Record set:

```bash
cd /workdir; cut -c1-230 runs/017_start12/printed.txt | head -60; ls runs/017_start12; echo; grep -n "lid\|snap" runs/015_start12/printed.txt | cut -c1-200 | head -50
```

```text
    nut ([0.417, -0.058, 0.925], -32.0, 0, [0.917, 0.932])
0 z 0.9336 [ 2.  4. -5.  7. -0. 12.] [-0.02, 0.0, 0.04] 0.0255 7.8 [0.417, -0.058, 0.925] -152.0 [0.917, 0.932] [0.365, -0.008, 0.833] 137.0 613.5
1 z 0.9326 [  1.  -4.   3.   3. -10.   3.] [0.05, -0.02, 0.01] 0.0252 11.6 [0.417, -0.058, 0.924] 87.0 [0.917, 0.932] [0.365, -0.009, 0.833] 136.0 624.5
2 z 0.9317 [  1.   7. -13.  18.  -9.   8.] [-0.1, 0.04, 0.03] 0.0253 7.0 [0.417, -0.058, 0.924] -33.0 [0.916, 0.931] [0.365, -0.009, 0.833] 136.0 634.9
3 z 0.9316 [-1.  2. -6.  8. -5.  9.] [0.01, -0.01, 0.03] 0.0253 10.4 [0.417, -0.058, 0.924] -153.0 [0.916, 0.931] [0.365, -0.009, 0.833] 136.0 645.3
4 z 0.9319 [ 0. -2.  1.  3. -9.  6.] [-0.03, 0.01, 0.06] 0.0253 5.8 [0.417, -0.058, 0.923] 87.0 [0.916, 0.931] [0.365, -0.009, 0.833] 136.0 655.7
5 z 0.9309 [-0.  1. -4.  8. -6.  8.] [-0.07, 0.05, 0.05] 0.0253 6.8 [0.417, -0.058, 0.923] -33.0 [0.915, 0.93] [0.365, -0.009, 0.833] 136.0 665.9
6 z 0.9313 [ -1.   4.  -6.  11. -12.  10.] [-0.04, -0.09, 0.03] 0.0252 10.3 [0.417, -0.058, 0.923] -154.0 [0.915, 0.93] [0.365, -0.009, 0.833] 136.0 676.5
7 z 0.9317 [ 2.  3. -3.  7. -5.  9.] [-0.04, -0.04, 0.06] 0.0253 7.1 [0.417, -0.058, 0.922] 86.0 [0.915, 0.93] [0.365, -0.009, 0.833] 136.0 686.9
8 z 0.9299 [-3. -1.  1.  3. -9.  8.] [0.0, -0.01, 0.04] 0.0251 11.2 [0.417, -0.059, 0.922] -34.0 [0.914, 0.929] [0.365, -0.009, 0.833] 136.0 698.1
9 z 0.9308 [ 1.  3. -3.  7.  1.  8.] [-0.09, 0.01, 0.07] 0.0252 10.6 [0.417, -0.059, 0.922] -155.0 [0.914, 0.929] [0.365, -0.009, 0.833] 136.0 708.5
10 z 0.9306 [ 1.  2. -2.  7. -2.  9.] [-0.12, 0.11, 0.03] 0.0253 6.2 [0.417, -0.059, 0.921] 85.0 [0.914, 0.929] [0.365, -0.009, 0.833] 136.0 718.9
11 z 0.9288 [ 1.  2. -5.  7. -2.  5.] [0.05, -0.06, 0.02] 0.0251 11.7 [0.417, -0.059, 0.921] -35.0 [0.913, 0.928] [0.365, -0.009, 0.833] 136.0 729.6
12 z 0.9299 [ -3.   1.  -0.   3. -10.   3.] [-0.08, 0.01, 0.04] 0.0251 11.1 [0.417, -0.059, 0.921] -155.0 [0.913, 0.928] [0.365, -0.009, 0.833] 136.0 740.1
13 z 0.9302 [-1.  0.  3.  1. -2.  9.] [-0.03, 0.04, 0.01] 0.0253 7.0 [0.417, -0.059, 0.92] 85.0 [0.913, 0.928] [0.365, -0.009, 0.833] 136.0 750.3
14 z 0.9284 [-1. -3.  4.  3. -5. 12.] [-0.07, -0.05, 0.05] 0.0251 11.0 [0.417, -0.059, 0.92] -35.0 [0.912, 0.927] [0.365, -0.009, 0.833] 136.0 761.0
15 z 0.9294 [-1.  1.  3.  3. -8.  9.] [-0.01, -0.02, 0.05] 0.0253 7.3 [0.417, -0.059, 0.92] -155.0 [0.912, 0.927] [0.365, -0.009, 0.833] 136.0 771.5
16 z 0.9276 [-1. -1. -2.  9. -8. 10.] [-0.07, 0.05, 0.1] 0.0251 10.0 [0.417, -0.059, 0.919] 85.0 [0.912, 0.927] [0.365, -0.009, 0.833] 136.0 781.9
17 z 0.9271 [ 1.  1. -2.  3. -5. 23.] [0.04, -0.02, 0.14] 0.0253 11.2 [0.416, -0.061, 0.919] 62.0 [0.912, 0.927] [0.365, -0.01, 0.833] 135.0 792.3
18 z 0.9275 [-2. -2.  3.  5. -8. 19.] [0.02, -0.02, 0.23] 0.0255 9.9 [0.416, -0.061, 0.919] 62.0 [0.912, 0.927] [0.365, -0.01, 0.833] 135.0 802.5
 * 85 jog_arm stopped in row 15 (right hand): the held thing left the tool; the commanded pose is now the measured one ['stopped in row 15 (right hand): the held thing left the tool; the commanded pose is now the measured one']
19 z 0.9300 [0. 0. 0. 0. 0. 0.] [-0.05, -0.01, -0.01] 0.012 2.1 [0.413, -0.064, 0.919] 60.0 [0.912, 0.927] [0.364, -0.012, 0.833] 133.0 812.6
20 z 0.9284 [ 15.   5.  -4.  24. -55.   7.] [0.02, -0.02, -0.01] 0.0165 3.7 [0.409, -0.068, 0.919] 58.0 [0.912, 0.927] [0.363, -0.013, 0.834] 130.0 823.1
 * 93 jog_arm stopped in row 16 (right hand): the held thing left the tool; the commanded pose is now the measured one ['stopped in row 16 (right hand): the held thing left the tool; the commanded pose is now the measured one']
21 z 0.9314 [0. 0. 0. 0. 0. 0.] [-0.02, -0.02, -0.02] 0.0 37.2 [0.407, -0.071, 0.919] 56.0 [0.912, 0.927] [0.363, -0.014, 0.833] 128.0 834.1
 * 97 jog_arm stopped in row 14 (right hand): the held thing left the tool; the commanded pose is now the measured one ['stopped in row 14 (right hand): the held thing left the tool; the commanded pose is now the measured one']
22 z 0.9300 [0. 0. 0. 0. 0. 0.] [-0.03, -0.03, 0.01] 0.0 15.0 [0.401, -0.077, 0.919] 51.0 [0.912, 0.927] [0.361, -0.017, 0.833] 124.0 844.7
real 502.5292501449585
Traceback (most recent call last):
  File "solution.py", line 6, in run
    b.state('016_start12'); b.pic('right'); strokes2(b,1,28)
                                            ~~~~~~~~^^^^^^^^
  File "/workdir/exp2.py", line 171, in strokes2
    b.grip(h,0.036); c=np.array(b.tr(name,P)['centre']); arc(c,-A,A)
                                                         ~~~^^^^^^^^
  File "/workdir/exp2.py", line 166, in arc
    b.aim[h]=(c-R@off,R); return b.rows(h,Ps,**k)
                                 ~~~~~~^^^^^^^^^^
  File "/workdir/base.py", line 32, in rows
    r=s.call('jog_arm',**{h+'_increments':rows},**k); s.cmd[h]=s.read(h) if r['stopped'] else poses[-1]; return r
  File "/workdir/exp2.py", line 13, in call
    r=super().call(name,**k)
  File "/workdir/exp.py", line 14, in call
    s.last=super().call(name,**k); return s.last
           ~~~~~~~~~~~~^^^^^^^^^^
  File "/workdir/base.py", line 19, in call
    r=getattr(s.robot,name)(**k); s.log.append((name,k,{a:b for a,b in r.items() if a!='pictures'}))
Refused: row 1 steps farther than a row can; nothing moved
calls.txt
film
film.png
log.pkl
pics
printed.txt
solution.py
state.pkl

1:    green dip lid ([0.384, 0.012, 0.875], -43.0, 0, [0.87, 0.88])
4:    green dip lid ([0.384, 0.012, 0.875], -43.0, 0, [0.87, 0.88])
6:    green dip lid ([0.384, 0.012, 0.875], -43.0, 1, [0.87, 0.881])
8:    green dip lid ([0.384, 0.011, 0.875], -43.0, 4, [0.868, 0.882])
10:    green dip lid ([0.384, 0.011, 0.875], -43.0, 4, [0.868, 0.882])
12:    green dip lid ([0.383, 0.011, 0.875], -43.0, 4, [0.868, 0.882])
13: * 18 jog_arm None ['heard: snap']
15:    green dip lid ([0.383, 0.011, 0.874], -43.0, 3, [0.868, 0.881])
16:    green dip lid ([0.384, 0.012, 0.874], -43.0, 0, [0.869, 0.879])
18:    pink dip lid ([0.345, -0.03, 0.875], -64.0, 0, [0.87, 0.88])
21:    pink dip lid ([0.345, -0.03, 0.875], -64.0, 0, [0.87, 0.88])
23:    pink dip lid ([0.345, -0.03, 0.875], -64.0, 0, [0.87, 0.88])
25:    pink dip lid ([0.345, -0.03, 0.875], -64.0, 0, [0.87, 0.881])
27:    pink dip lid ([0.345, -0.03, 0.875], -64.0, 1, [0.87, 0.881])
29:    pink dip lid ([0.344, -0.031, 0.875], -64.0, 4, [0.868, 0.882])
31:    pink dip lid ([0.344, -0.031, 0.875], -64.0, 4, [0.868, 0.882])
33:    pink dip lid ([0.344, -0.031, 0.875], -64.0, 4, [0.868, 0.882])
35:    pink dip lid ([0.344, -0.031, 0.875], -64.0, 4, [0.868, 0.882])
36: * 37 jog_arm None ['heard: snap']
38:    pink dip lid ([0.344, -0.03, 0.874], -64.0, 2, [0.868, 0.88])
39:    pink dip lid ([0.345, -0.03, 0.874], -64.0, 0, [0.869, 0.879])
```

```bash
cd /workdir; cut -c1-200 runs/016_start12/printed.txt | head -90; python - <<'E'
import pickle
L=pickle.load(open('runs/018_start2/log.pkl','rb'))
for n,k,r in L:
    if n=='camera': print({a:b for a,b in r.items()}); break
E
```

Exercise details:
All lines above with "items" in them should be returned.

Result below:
    r=getattr(s.robot,name)(**k); s.log.append((name,k,{a:b for a,b in r.items() if a!='pictures'}))
    if n=='camera': print({a:b for a,b in r.items()}); break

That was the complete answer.